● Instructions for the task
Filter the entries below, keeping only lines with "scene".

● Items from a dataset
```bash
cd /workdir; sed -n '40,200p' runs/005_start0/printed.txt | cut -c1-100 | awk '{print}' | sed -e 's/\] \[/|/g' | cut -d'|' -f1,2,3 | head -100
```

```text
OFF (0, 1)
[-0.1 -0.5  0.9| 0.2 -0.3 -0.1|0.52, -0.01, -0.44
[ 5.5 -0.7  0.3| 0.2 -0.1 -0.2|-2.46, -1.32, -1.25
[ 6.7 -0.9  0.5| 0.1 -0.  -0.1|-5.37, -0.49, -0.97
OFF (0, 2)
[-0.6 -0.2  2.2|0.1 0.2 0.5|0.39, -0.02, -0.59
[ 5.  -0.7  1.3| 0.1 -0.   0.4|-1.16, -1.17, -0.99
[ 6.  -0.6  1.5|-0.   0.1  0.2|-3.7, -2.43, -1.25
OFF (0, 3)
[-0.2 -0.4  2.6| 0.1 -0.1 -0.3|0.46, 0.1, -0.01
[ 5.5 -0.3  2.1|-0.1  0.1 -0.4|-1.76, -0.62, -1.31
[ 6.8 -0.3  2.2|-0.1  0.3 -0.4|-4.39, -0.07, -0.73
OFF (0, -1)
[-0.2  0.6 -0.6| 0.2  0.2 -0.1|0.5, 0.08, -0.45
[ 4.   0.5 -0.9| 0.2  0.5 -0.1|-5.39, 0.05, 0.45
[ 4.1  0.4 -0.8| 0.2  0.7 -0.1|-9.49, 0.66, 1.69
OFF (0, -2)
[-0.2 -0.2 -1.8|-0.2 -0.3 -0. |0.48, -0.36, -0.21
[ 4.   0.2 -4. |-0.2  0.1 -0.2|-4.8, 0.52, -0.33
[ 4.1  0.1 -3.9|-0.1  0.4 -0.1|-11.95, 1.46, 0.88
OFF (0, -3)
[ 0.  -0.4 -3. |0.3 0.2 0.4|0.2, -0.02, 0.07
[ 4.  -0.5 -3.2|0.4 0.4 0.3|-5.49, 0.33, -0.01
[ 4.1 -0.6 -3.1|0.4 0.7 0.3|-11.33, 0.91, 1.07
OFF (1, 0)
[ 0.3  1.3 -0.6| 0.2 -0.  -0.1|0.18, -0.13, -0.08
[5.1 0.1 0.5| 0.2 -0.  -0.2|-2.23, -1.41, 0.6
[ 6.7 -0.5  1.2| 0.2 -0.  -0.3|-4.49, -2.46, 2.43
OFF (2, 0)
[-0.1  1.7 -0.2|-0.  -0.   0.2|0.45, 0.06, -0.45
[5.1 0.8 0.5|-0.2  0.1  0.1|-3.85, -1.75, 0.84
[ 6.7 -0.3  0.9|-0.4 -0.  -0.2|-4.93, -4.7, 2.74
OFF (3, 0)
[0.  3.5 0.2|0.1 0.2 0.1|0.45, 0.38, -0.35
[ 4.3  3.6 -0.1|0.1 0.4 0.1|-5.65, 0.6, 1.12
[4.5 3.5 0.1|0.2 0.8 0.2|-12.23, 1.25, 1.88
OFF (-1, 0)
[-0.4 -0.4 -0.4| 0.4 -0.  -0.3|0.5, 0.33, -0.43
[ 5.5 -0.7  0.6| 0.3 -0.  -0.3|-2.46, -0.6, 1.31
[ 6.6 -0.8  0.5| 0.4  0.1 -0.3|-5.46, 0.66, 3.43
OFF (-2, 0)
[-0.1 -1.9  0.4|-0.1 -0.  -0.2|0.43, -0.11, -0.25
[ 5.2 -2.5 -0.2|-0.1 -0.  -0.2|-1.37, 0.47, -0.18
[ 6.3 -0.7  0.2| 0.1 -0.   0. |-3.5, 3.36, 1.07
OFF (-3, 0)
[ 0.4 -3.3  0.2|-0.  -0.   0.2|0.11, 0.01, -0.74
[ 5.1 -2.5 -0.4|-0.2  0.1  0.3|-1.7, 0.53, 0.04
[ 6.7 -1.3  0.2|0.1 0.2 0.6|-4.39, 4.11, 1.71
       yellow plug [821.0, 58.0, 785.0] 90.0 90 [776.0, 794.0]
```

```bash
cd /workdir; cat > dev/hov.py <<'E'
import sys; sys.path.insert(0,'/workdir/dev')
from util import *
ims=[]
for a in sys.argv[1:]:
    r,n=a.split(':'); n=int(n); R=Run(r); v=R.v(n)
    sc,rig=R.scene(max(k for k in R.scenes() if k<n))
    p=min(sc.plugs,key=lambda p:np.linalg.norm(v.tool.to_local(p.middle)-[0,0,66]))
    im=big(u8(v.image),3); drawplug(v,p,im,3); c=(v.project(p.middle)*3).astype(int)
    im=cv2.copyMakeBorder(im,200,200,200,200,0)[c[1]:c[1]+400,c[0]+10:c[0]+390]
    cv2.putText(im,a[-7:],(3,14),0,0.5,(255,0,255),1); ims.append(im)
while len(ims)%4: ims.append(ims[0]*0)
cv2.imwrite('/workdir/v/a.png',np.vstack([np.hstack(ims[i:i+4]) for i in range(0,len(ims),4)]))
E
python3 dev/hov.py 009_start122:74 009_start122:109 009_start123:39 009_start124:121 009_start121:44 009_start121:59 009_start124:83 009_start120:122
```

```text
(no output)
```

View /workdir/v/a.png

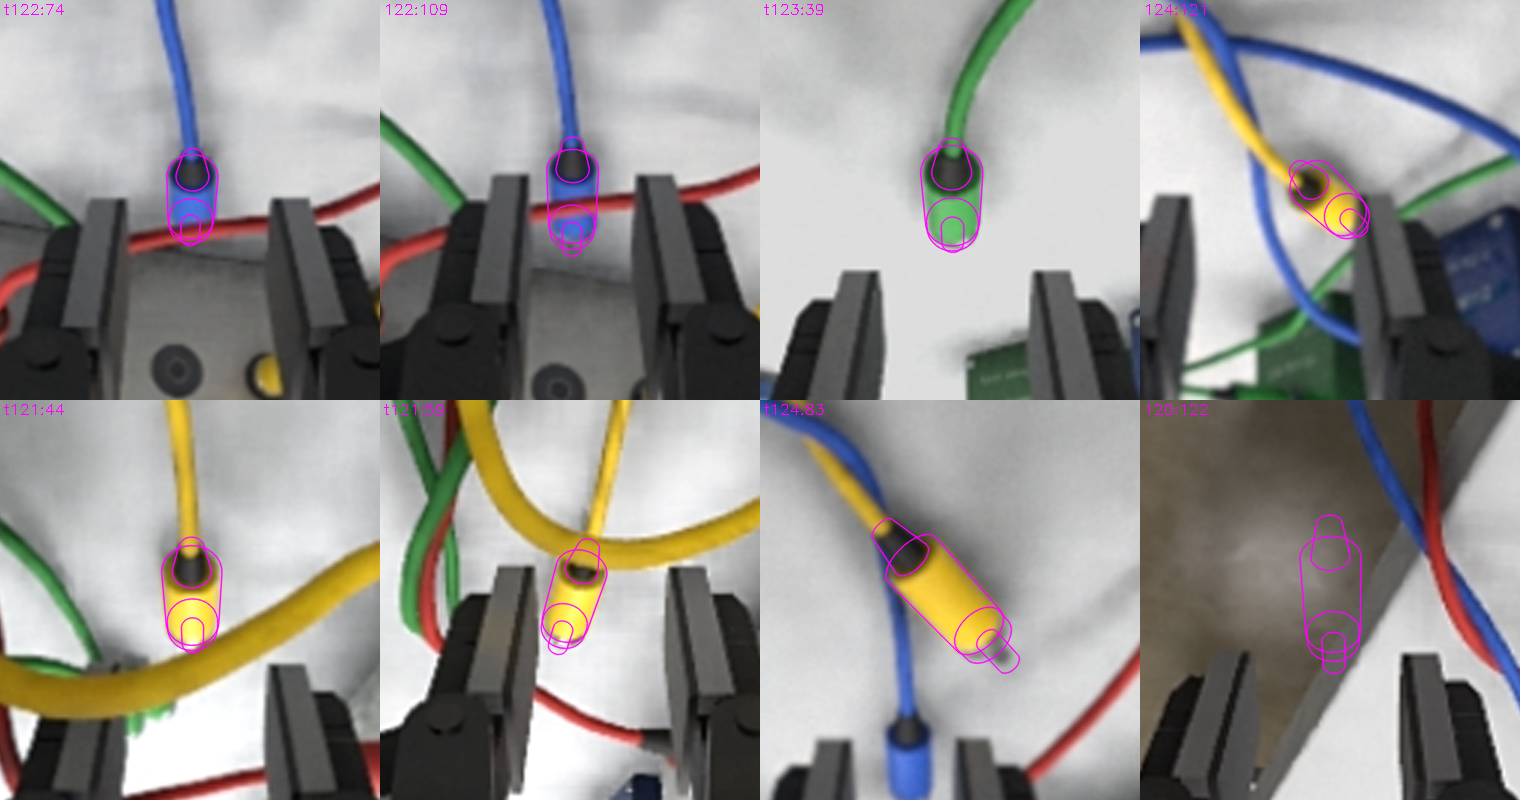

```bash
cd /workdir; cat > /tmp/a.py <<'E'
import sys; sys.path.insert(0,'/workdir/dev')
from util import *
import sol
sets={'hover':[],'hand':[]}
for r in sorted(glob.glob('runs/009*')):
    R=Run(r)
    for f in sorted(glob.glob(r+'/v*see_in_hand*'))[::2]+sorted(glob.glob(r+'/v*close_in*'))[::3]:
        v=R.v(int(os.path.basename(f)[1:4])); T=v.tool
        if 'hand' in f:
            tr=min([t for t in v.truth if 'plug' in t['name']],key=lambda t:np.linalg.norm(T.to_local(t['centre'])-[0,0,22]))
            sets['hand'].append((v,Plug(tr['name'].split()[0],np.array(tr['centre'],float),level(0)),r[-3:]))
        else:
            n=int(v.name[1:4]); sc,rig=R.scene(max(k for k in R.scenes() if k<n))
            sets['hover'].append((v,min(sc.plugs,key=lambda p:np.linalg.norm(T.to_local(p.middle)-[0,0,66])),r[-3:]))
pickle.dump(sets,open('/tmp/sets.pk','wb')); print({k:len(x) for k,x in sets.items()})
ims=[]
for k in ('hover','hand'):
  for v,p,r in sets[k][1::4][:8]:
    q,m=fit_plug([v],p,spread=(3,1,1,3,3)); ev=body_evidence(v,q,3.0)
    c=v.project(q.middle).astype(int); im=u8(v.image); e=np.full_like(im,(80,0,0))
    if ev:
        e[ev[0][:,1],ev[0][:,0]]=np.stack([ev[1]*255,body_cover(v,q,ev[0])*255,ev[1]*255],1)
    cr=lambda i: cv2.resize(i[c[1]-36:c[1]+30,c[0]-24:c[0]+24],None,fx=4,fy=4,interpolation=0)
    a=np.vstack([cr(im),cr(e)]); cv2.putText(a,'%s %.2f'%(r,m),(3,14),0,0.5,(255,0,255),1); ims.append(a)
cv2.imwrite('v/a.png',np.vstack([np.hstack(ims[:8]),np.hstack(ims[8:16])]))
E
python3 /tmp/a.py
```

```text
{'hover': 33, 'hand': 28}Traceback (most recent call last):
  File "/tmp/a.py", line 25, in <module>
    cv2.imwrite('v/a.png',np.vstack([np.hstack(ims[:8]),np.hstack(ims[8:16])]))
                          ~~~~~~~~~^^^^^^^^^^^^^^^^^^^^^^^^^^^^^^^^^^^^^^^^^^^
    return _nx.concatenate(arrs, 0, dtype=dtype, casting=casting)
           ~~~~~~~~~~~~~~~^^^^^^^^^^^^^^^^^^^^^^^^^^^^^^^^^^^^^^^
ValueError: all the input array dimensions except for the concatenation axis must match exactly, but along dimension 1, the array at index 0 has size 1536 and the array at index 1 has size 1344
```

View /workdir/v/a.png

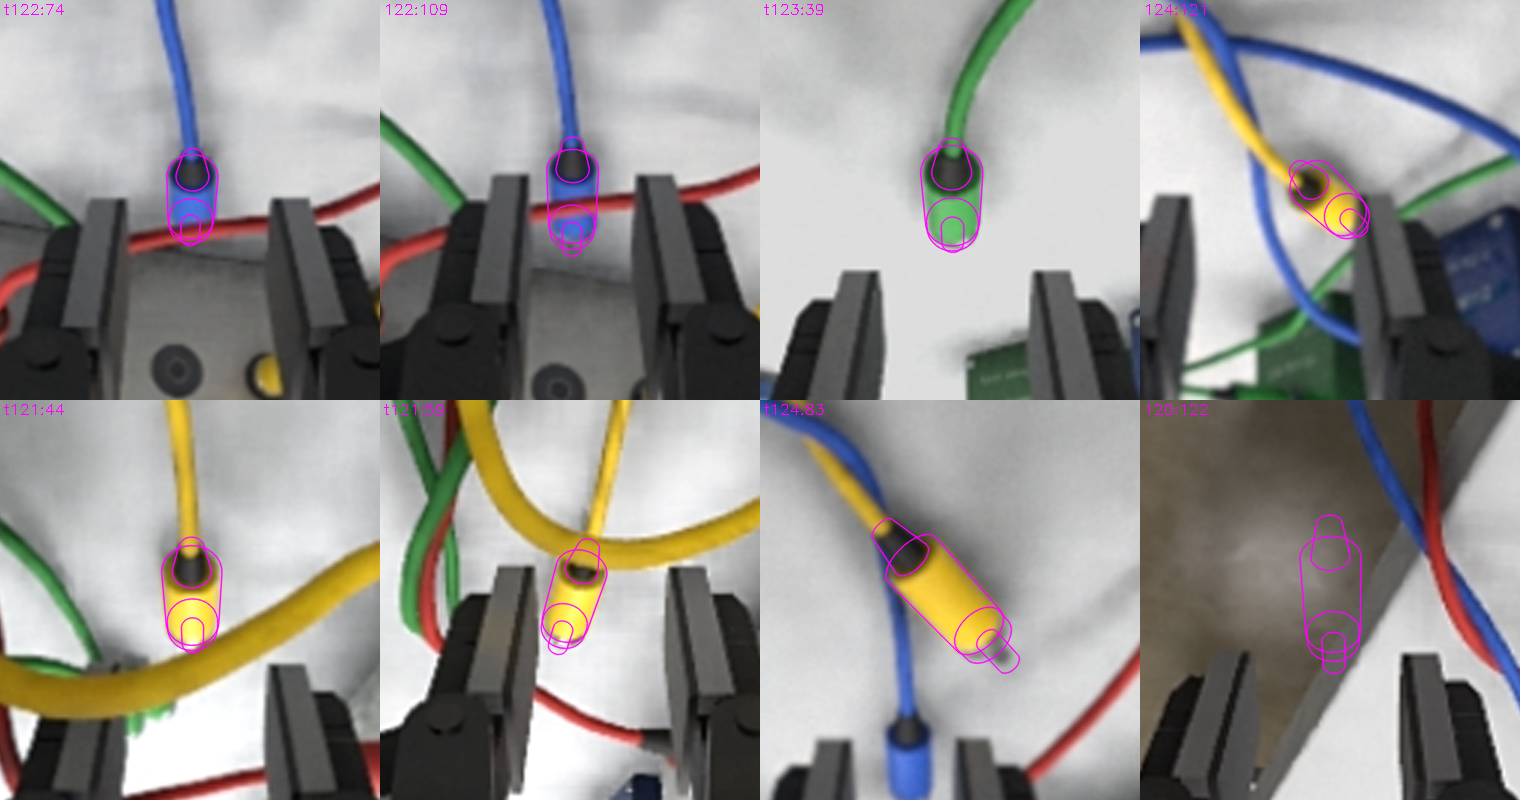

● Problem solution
    sc,rig=R.scene(max(k for k in R.scenes() if k<n))
            n=int(v.name[1:4]); sc,rig=R.scene(max(k for k in R.scenes() if k<n))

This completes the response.